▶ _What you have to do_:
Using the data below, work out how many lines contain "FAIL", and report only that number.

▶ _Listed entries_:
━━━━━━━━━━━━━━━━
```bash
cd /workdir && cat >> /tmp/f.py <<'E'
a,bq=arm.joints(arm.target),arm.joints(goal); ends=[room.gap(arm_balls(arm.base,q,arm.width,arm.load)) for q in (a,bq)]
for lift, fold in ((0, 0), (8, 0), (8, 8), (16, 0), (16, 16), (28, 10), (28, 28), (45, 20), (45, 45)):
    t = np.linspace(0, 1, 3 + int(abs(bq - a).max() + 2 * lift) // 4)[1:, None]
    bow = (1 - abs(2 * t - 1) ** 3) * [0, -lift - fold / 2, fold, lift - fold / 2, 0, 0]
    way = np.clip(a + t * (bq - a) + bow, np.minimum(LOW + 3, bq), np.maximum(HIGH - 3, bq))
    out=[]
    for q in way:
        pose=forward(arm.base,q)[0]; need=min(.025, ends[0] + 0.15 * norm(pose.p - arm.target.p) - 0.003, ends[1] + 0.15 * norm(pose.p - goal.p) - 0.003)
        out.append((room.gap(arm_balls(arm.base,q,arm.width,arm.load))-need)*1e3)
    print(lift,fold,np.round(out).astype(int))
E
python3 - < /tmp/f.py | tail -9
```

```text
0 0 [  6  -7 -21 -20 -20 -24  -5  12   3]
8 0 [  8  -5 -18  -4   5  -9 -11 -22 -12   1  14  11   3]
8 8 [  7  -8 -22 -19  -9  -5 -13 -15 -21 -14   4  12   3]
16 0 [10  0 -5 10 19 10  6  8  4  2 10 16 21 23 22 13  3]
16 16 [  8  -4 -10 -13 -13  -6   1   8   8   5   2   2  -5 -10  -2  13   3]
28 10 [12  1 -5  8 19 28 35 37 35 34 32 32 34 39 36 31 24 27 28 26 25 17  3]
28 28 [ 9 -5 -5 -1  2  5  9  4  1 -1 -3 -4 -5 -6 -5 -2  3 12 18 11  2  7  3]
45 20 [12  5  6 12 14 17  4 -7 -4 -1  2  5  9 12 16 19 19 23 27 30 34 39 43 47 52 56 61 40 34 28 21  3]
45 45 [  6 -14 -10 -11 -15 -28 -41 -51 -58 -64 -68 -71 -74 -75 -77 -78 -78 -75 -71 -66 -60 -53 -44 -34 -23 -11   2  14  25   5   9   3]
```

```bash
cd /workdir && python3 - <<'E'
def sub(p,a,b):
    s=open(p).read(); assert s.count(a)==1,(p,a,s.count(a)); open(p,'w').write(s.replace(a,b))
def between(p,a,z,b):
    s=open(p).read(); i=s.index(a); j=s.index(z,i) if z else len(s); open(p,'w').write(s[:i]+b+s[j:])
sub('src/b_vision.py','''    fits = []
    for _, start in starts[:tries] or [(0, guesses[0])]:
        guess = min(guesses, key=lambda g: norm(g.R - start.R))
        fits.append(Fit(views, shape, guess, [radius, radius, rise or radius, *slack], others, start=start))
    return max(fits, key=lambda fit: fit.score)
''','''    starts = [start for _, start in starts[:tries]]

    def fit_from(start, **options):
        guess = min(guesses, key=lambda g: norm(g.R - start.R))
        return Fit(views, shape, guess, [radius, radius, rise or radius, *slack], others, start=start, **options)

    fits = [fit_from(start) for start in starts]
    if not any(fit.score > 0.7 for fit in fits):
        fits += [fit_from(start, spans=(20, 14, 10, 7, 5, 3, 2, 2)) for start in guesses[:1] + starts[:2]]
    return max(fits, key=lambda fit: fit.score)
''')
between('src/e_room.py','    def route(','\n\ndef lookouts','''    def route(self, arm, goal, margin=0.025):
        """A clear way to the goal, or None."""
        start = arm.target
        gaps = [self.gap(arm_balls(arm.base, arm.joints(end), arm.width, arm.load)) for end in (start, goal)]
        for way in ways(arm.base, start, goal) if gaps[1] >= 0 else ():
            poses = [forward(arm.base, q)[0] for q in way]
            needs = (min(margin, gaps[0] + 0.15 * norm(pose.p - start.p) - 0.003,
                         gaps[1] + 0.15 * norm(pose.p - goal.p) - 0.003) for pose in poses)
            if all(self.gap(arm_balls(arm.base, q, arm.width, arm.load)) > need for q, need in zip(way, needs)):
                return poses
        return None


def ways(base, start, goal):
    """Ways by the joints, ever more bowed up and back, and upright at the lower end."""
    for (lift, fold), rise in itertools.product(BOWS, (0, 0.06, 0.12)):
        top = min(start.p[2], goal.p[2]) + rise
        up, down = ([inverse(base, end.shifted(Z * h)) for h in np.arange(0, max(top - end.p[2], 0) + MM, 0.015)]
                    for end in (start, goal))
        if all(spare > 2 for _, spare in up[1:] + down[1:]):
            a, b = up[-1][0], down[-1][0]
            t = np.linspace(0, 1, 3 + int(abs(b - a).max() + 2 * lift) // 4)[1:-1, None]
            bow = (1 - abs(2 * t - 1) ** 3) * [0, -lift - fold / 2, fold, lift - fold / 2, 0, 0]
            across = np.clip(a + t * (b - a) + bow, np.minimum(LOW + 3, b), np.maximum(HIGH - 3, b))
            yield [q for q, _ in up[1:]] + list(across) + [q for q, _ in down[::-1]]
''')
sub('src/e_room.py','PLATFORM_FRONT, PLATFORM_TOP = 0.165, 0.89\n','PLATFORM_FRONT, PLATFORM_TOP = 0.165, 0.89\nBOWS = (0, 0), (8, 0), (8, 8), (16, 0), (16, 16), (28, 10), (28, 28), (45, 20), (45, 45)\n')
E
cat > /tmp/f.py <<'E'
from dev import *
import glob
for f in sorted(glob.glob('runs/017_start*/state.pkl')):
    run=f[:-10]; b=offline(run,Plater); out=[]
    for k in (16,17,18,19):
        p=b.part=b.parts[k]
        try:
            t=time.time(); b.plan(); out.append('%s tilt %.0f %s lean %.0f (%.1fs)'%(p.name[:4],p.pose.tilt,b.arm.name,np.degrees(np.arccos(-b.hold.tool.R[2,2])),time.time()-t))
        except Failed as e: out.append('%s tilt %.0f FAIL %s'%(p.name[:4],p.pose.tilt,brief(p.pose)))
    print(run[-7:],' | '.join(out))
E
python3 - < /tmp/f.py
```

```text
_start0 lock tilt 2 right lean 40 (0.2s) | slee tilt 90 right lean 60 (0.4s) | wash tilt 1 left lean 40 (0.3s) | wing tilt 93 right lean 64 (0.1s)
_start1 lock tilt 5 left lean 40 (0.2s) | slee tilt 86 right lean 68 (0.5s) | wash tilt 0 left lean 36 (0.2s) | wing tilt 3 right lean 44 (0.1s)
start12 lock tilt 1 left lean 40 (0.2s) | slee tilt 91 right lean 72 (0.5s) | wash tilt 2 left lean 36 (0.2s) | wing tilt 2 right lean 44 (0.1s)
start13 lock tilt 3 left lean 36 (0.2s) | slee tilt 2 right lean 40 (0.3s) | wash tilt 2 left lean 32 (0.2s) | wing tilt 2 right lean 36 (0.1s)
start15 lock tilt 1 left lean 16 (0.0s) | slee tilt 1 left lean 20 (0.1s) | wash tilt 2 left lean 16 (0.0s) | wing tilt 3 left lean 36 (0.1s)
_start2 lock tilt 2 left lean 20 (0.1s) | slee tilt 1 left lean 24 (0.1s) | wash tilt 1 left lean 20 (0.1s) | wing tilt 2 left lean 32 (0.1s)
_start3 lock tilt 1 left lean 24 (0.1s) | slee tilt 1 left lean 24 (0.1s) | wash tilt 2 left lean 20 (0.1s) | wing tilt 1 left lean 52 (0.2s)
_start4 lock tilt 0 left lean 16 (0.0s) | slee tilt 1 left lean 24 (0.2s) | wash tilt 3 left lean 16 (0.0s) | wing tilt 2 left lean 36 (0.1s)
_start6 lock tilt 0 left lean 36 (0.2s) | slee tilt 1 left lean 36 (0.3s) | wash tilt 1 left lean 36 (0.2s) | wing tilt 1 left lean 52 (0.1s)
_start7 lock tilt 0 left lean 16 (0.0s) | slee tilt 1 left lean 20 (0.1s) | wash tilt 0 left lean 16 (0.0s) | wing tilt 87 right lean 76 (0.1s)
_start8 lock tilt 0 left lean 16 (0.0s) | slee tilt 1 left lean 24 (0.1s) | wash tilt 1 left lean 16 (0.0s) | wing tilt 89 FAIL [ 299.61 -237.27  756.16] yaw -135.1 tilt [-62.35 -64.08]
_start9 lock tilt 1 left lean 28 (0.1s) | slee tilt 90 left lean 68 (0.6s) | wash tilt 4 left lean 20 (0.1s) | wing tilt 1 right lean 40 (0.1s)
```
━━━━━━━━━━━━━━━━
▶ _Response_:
2